К концу брызги почти исчезли, а стук колотушек сделался тише; они били уже по чему-то мягкому: от твердой коры отделилось тонкое шелковистое волокно — «сырье», из которого лесные люди делают свои ткани. Девушки извлекли его из корыта и начали раскладывать, вернее, размазывать на огромных листьях фриниума. Размазывали аккуратно, равномерно по всему листу, так, чтобы не получилось утолщений или просветов. Иначе через несколько дней, когда волокнистая масса высохнет, на ней будут бугры или дыры.

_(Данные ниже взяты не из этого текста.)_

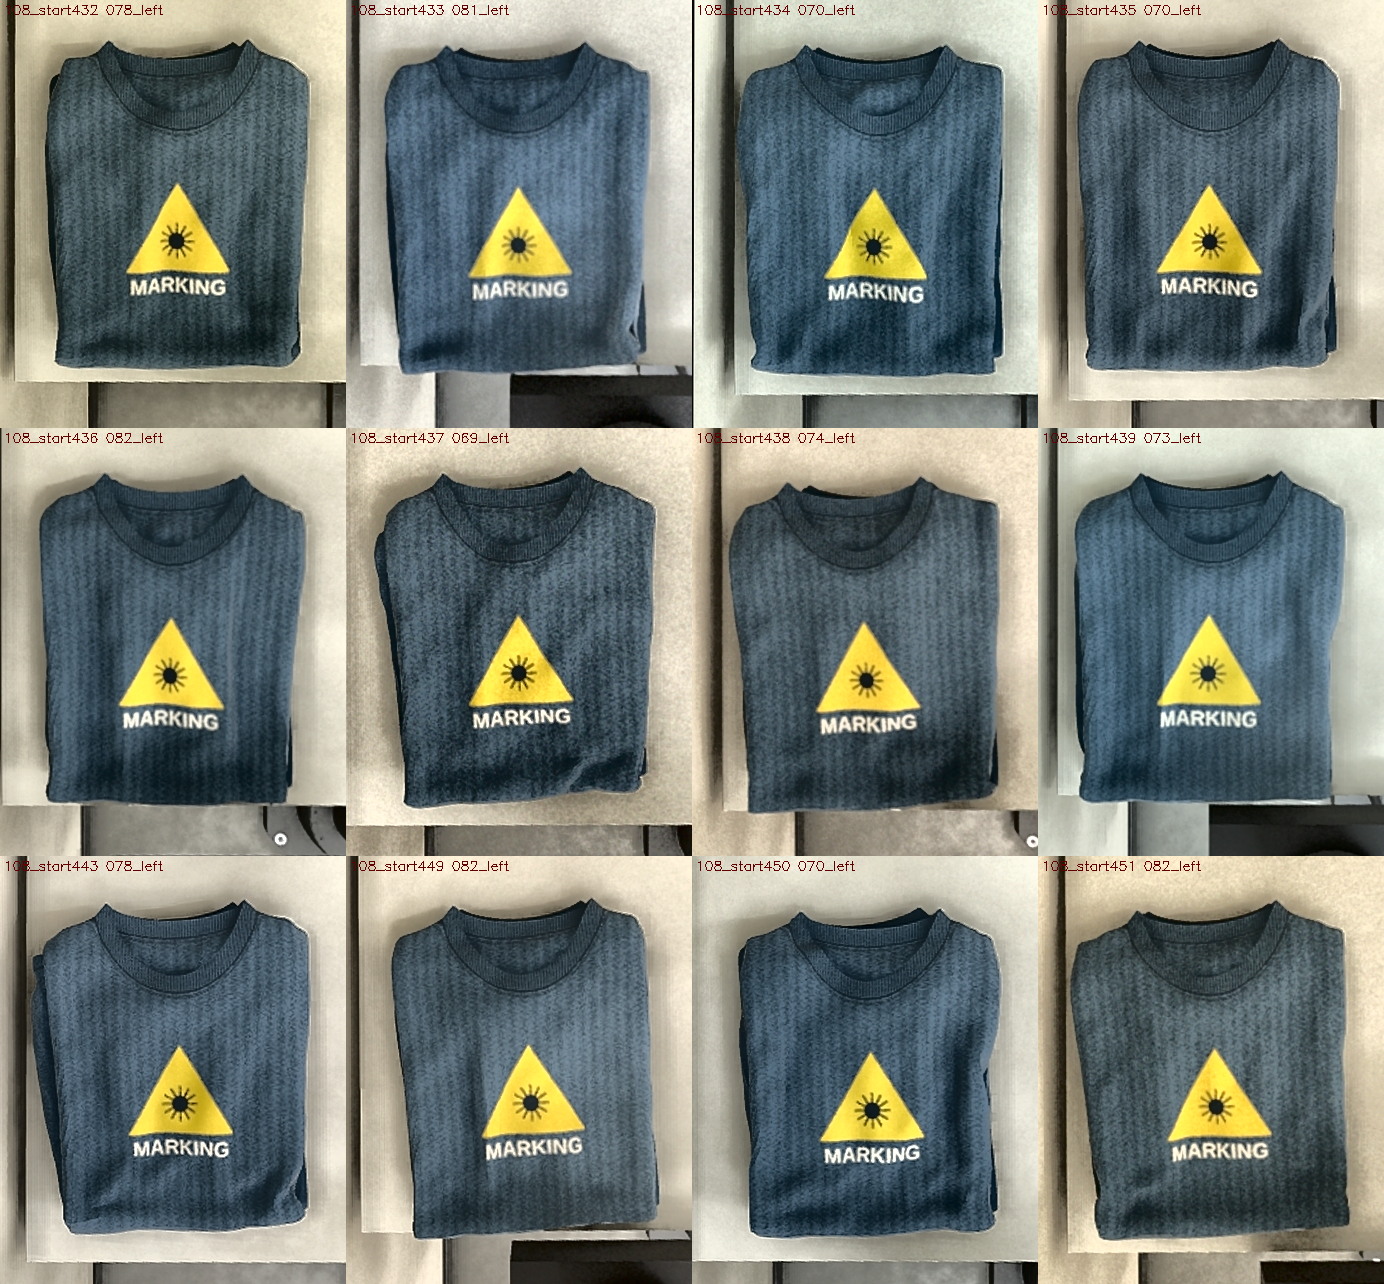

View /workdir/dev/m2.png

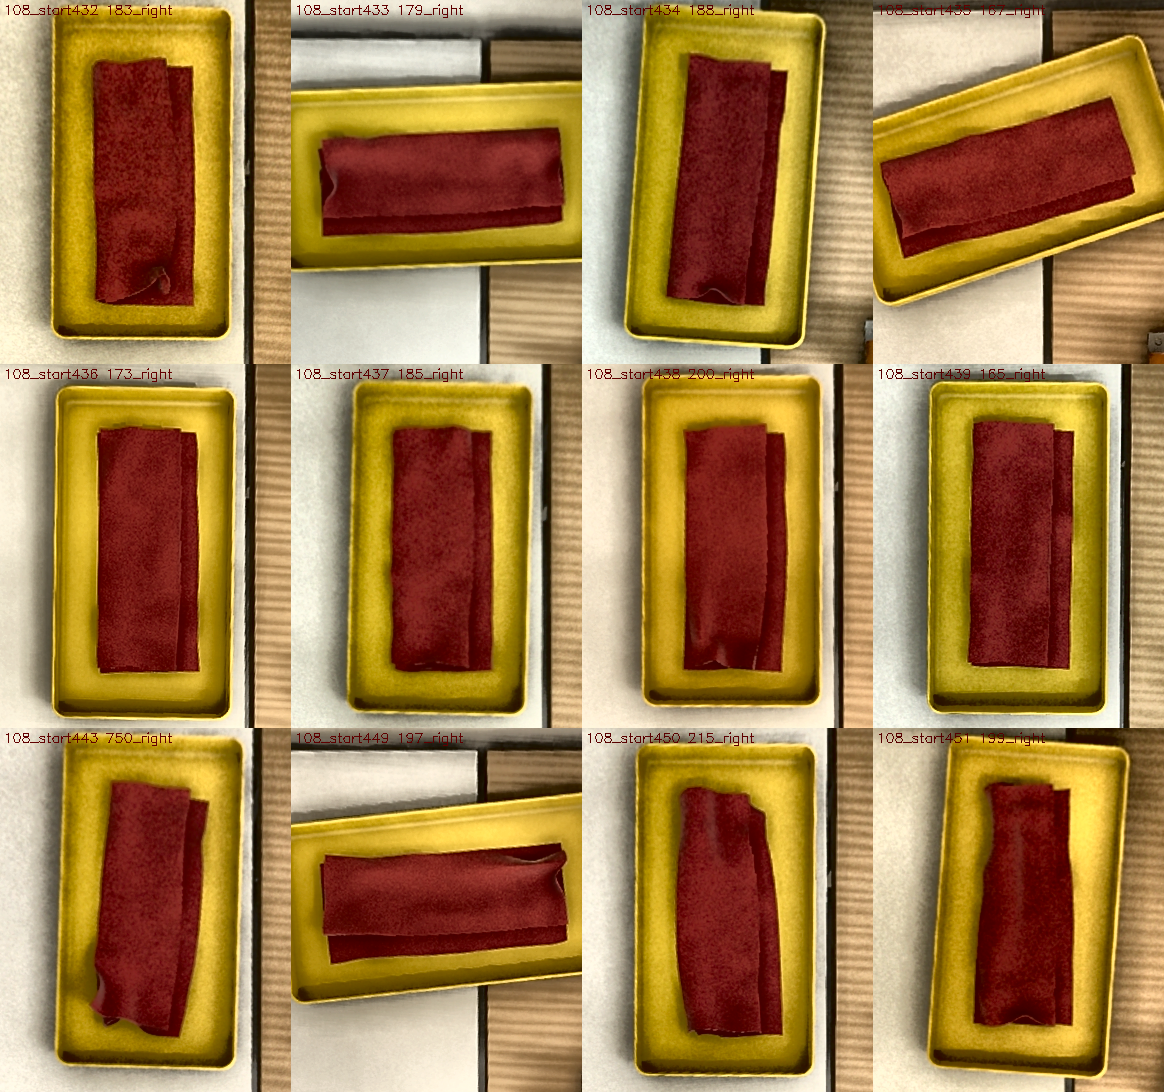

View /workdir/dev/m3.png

И вот тут-то начинается самое главное, за что ценится пигмейская тапа. Другие африканские племена, как только ткань высохнет, пускают ее в употребление или несут на рынок. Пигмеи же слегка смачивают тапу мокрыми ладонями и заново бьют колотушками, теперь уже из слоновой кости. Затем тапе дают высохнуть, снова мочат и снова бьют. Тапа, сделанная африканцами-банту, часто ломается, ее нельзя согнуть, а изготовленная пигмеями похожа на настоящую ткань, эластичная, мягкая, шелковистая. В естественном виде она имеет буро-грязный цвет. Но когда в корыто добавляют охры, выходы которой встречаются повсюду в тропическом, лесу, тапа становится терракотовой. Если же изготовленную материю пропитать соком дерева мвизу, то она приобретает желто-оранжевый оттенок. Такой материи делают очень мало, но на рынках она ценится дороже других тканей.